Nel primo caso, basti pensare all’impatto che la costruzione di infrastrutture di trasporto o a uso abitativo hanno sulla riduzione o l’eliminazione degli spazi verdi. Per quanto riguarda i cambiamenti climatici, è sufficiente pensare alla capacità energivora delle città e a come questa influisca sulla quantità di gas a effetto serra che vengono emessi in atmosfera.

Gli effetti della crisi climatica sulla vita selvatica sono ormai ampiamente documentati e riguardano non solo le interazioni tra specie ma anche la loro fisiologia. Il movimento delle persone tra diverse città può inoltre favorire la diffusione di specie aliene che entrano in competizione con quelle autoctone e possono ridurne drasticamente il numero. Infine, la vita urbana può facilmente portare all’iper consumo e a scelte poco sostenibili con ovvie ripercussioni all’apice della catena, sia esso in mare o sulla terra.

Per quanto siano diffuse e massicce, le conseguenze dell’urbanizzazione sulla biodiversità tendono però a essere specie-specifiche, il che significa che se alcuni organismi si adattano più facilmente ai vari cambiamenti imposti dall’essere umano - come la costruzione di infrastrutture - altri ne possono soffrire enormemente e, con il tempo e in assenza di adeguati supporti, possono soccombere. A questo si aggiunge la tendenza delle persone a favorire la presenza in città di specie generaliste a fronte di quelle più specializzate che, alla lunga, portano a una omogeneizzazione degli ecosistemi e, quindi, a una loro ridotta funzionalità. Con tutto ciò che questo comporta a livello di servizi ecosistemici.

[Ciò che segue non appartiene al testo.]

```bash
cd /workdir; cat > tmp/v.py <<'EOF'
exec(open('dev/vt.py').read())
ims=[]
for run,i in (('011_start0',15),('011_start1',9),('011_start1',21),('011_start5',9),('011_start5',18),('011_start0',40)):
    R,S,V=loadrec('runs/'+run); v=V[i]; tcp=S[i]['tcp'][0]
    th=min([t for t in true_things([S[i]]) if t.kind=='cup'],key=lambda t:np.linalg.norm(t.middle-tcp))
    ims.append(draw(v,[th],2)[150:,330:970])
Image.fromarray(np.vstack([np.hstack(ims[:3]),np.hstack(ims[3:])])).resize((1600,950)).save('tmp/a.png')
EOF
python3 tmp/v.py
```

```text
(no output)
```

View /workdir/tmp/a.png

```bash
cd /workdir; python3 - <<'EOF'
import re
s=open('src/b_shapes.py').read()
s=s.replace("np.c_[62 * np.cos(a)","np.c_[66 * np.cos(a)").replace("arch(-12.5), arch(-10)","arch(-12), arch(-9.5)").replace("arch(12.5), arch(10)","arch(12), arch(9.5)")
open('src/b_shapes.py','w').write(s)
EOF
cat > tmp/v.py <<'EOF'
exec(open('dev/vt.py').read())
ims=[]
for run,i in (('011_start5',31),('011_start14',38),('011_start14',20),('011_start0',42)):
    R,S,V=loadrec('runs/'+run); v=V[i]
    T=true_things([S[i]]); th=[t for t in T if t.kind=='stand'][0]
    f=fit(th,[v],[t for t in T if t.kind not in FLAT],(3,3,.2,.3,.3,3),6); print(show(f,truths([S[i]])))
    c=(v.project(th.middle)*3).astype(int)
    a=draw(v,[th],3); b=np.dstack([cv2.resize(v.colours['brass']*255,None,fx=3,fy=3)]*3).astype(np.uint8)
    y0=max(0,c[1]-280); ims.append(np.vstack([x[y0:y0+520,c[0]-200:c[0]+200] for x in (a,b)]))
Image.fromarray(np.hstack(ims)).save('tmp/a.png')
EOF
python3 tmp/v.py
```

Proteggere la biodiversità urbana ci garantisce una migliore qualità della vita

Rendere le città accoglienti per la biodiversità ha invece effetti positivi per la salute fisica e mentale delle persone. L’esposizione al verde, per esempio, riduce lo stress e aumenta l’empatia verso le altre specie favorendone la conoscenza e, in ultima analisi, il desiderio di protezione del mondo naturale a partire dalla fascia più giovane della popolazione. È stato dimostrato, inoltre, che frequentare aree verdi stimola le persone a prendere decisioni consapevoli e volte a un cambiamento personale e collettivo positivo.

La vegetazione aiuta a mitigare gli impatti dei cambiamenti climatici - a partire dall’effetto isola di calore - e contrasta efficacemente il dissesto idrogeologico. Un fattore, quest’ultimo, particolarmente importante per l’Italia visto che, in base a quello che si legge nell’ultimo rapporto Ispra, le aree a rischio elevato di frane e alluvioni nel nostro Paese sono pari a 55.609 Km², ovvero il 18,4% del territorio. A questo dato si aggiunge il 17,9% delle coste basse italiane a rischio erosione, pari a 841 km di litorali, causando enormi danni economici, ambientali e sociali.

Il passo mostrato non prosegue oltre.